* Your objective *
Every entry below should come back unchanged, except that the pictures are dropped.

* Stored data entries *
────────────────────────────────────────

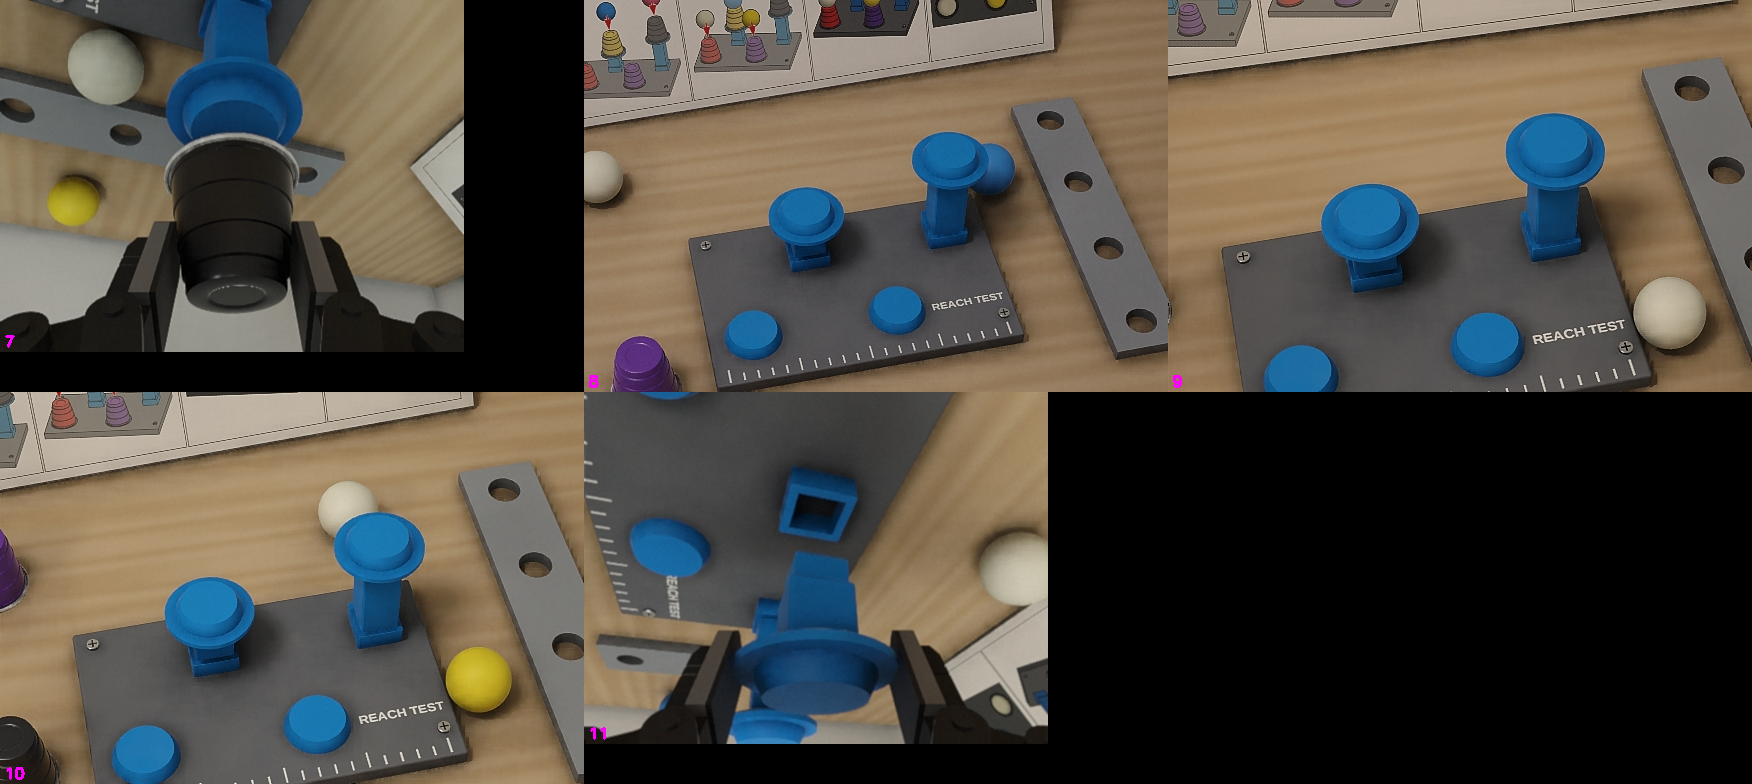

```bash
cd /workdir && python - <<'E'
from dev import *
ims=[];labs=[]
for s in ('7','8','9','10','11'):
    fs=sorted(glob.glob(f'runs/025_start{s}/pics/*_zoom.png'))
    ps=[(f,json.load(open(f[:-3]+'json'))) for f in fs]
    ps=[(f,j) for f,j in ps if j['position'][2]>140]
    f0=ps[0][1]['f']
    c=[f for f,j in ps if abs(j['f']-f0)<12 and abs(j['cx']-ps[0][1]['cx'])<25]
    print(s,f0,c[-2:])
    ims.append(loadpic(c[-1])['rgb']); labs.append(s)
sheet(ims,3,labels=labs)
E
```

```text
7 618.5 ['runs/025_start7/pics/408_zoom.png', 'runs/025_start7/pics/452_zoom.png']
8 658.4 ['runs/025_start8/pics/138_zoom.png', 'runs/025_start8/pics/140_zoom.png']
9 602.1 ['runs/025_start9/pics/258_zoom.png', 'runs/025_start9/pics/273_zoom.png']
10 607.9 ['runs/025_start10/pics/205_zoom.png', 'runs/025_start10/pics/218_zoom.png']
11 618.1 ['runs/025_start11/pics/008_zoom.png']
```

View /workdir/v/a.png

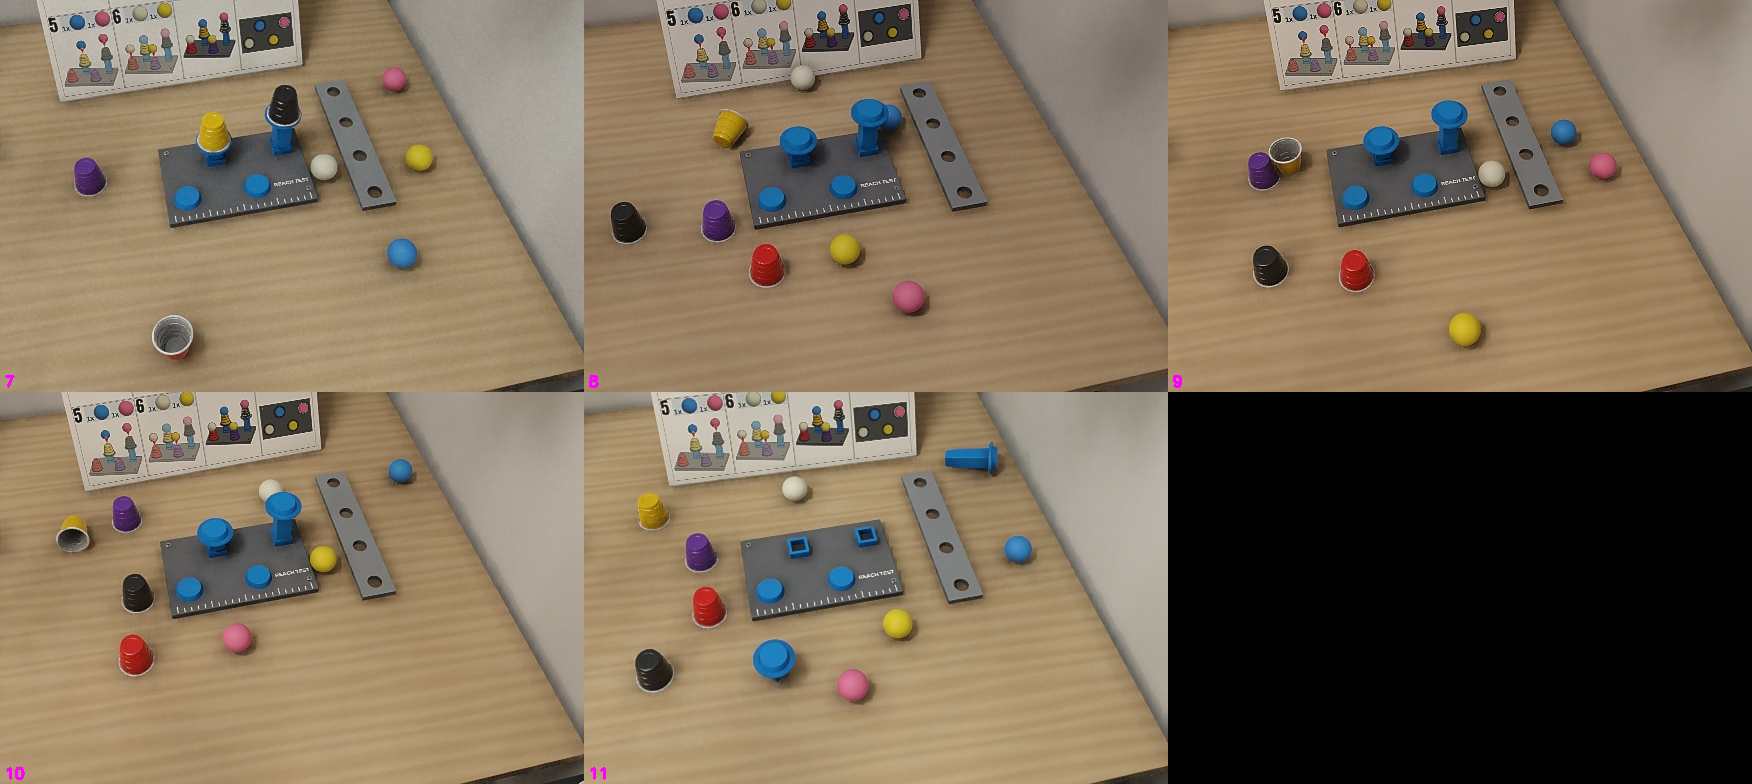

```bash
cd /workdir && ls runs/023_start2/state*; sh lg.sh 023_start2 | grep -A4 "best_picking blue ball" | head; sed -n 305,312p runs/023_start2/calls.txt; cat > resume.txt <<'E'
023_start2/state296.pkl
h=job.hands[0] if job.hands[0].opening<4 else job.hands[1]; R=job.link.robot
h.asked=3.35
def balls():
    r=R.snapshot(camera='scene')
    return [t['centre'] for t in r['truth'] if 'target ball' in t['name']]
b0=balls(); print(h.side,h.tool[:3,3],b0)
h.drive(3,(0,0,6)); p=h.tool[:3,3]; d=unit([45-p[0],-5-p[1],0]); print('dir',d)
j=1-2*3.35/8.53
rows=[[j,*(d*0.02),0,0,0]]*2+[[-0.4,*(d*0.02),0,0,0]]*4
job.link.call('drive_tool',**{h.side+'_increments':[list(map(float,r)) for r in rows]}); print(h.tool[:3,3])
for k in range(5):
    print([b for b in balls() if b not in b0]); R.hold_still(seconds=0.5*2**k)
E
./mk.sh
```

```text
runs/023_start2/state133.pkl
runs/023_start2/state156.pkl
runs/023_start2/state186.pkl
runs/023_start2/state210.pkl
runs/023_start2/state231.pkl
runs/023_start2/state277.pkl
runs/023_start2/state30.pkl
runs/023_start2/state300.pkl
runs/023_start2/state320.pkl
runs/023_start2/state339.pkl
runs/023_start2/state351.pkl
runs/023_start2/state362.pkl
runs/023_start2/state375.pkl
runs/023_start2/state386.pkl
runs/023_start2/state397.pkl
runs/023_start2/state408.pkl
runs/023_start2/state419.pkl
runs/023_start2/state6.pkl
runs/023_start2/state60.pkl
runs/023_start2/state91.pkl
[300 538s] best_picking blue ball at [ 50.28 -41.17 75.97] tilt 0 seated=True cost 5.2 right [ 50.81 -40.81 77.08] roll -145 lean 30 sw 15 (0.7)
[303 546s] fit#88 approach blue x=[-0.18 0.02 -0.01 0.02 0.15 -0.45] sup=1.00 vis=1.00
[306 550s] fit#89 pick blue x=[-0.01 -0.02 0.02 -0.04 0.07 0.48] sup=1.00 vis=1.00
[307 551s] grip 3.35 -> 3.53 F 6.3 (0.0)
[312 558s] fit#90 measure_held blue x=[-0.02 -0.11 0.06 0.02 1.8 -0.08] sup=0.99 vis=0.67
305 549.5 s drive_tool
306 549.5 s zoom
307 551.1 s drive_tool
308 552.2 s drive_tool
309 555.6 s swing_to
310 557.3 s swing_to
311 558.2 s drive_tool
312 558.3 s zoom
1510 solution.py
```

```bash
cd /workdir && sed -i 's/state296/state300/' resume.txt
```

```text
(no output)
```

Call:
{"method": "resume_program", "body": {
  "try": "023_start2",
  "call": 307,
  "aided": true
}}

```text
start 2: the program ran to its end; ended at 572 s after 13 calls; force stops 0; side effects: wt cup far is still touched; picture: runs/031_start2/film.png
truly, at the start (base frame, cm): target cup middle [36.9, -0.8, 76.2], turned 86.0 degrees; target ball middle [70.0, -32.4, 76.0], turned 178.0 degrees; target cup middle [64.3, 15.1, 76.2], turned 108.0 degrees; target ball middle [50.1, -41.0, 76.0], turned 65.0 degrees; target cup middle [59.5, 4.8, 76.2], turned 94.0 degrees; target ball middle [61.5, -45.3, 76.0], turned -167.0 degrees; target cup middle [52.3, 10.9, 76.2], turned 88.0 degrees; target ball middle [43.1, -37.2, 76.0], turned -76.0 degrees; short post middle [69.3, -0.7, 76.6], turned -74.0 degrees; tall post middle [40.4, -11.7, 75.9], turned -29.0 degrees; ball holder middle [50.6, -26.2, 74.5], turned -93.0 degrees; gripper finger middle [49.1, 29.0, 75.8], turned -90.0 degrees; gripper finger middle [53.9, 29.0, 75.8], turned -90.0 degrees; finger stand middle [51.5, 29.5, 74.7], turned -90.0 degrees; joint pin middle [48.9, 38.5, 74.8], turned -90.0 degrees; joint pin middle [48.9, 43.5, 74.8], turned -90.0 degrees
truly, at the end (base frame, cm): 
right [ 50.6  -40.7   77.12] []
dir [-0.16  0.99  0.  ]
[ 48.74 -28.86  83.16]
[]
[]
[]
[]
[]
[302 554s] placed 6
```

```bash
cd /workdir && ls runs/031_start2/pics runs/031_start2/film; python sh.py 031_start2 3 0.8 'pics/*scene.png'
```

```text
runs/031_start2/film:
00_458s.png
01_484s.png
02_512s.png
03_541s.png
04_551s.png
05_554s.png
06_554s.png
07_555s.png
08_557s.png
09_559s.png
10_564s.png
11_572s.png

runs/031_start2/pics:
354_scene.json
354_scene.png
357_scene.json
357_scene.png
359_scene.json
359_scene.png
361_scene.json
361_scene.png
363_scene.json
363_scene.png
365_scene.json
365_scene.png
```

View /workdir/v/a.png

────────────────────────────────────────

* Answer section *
```bash
cd /workdir && python - <<'E'
from dev import *
ims=[];labs=[]
for s in ('7','8','9','10','11'):
    fs=sorted(glob.glob(f'runs/025_start{s}/pics/*_zoom.png'))
    ps=[(f,json.load(open(f[:-3]+'json'))) for f in fs]
    ps=[(f,j) for f,j in ps if j['position'][2]>140]
    f0=ps[0][1]['f']
    c=[f for f,j in ps if abs(j['f']-f0)<12 and abs(j['cx']-ps[0][1]['cx'])<25]
    print(s,f0,c[-2:])
    ims.append(loadpic(c[-1])['rgb']); labs.append(s)
sheet(ims,3,labels=labs)
E
```

```text
7 618.5 ['runs/025_start7/pics/408_zoom.png', 'runs/025_start7/pics/452_zoom.png']
8 658.4 ['runs/025_start8/pics/138_zoom.png', 'runs/025_start8/pics/140_zoom.png']
9 602.1 ['runs/025_start9/pics/258_zoom.png', 'runs/025_start9/pics/273_zoom.png']
10 607.9 ['runs/025_start10/pics/205_zoom.png', 'runs/025_start10/pics/218_zoom.png']
11 618.1 ['runs/025_start11/pics/008_zoom.png']
```

View /workdir/v/a.png


```bash
cd /workdir && ls runs/023_start2/state*; sh lg.sh 023_start2 | grep -A4 "best_picking blue ball" | head; sed -n 305,312p runs/023_start2/calls.txt; cat > resume.txt <<'E'
023_start2/state296.pkl
h=job.hands[0] if job.hands[0].opening<4 else job.hands[1]; R=job.link.robot
h.asked=3.35
def balls():
    r=R.snapshot(camera='scene')
    return [t['centre'] for t in r['truth'] if 'target ball' in t['name']]
b0=balls(); print(h.side,h.tool[:3,3],b0)
h.drive(3,(0,0,6)); p=h.tool[:3,3]; d=unit([45-p[0],-5-p[1],0]); print('dir',d)
j=1-2*3.35/8.53
rows=[[j,*(d*0.02),0,0,0]]*2+[[-0.4,*(d*0.02),0,0,0]]*4
job.link.call('drive_tool',**{h.side+'_increments':[list(map(float,r)) for r in rows]}); print(h.tool[:3,3])
for k in range(5):
    print([b for b in balls() if b not in b0]); R.hold_still(seconds=0.5*2**k)
E
./mk.sh
```

```text
runs/023_start2/state133.pkl
runs/023_start2/state156.pkl
runs/023_start2/state186.pkl
runs/023_start2/state210.pkl
runs/023_start2/state231.pkl
runs/023_start2/state277.pkl
runs/023_start2/state30.pkl
runs/023_start2/state300.pkl
runs/023_start2/state320.pkl
runs/023_start2/state339.pkl
runs/023_start2/state351.pkl
runs/023_start2/state362.pkl
runs/023_start2/state375.pkl
runs/023_start2/state386.pkl
runs/023_start2/state397.pkl
runs/023_start2/state408.pkl
runs/023_start2/state419.pkl
runs/023_start2/state6.pkl
runs/023_start2/state60.pkl
runs/023_start2/state91.pkl
[300 538s] best_picking blue ball at [ 50.28 -41.17 75.97] tilt 0 seated=True cost 5.2 right [ 50.81 -40.81 77.08] roll -145 lean 30 sw 15 (0.7)
[303 546s] fit#88 approach blue x=[-0.18 0.02 -0.01 0.02 0.15 -0.45] sup=1.00 vis=1.00
[306 550s] fit#89 pick blue x=[-0.01 -0.02 0.02 -0.04 0.07 0.48] sup=1.00 vis=1.00
[307 551s] grip 3.35 -> 3.53 F 6.3 (0.0)
[312 558s] fit#90 measure_held blue x=[-0.02 -0.11 0.06 0.02 1.8 -0.08] sup=0.99 vis=0.67
305 549.5 s drive_tool
306 549.5 s zoom
307 551.1 s drive_tool
308 552.2 s drive_tool
309 555.6 s swing_to
310 557.3 s swing_to
311 558.2 s drive_tool
312 558.3 s zoom
1510 solution.py
```

```bash
cd /workdir && sed -i 's/state296/state300/' resume.txt
```

```text
(no output)
```

Call:
{"method": "resume_program", "body": {
  "try": "023_start2",
  "call": 307,
  "aided": true
}}

```text
start 2: the program ran to its end; ended at 572 s after 13 calls; force stops 0; side effects: wt cup far is still touched; picture: runs/031_start2/film.png
truly, at the start (base frame, cm): target cup middle [36.9, -0.8, 76.2], turned 86.0 degrees; target ball middle [70.0, -32.4, 76.0], turned 178.0 degrees; target cup middle [64.3, 15.1, 76.2], turned 108.0 degrees; target ball middle [50.1, -41.0, 76.0], turned 65.0 degrees; target cup middle [59.5, 4.8, 76.2], turned 94.0 degrees; target ball middle [61.5, -45.3, 76.0], turned -167.0 degrees; target cup middle [52.3, 10.9, 76.2], turned 88.0 degrees; target ball middle [43.1, -37.2, 76.0], turned -76.0 degrees; short post middle [69.3, -0.7, 76.6], turned -74.0 degrees; tall post middle [40.4, -11.7, 75.9], turned -29.0 degrees; ball holder middle [50.6, -26.2, 74.5], turned -93.0 degrees; gripper finger middle [49.1, 29.0, 75.8], turned -90.0 degrees; gripper finger middle [53.9, 29.0, 75.8], turned -90.0 degrees; finger stand middle [51.5, 29.5, 74.7], turned -90.0 degrees; joint pin middle [48.9, 38.5, 74.8], turned -90.0 degrees; joint pin middle [48.9, 43.5, 74.8], turned -90.0 degrees
truly, at the end (base frame, cm): 
right [ 50.6  -40.7   77.12] []
dir [-0.16  0.99  0.  ]
[ 48.74 -28.86  83.16]
[]
[]
[]
[]
[]
[302 554s] placed 6
```

```bash
cd /workdir && ls runs/031_start2/pics runs/031_start2/film; python sh.py 031_start2 3 0.8 'pics/*scene.png'
```

```text
runs/031_start2/film:
00_458s.png
01_484s.png
02_512s.png
03_541s.png
04_551s.png
05_554s.png
06_554s.png
07_555s.png
08_557s.png
09_559s.png
10_564s.png
11_572s.png

runs/031_start2/pics:
354_scene.json
354_scene.png
357_scene.json
357_scene.png
359_scene.json
359_scene.png
361_scene.json
361_scene.png
363_scene.json
363_scene.png
365_scene.json
365_scene.png
```

View /workdir/v/a.png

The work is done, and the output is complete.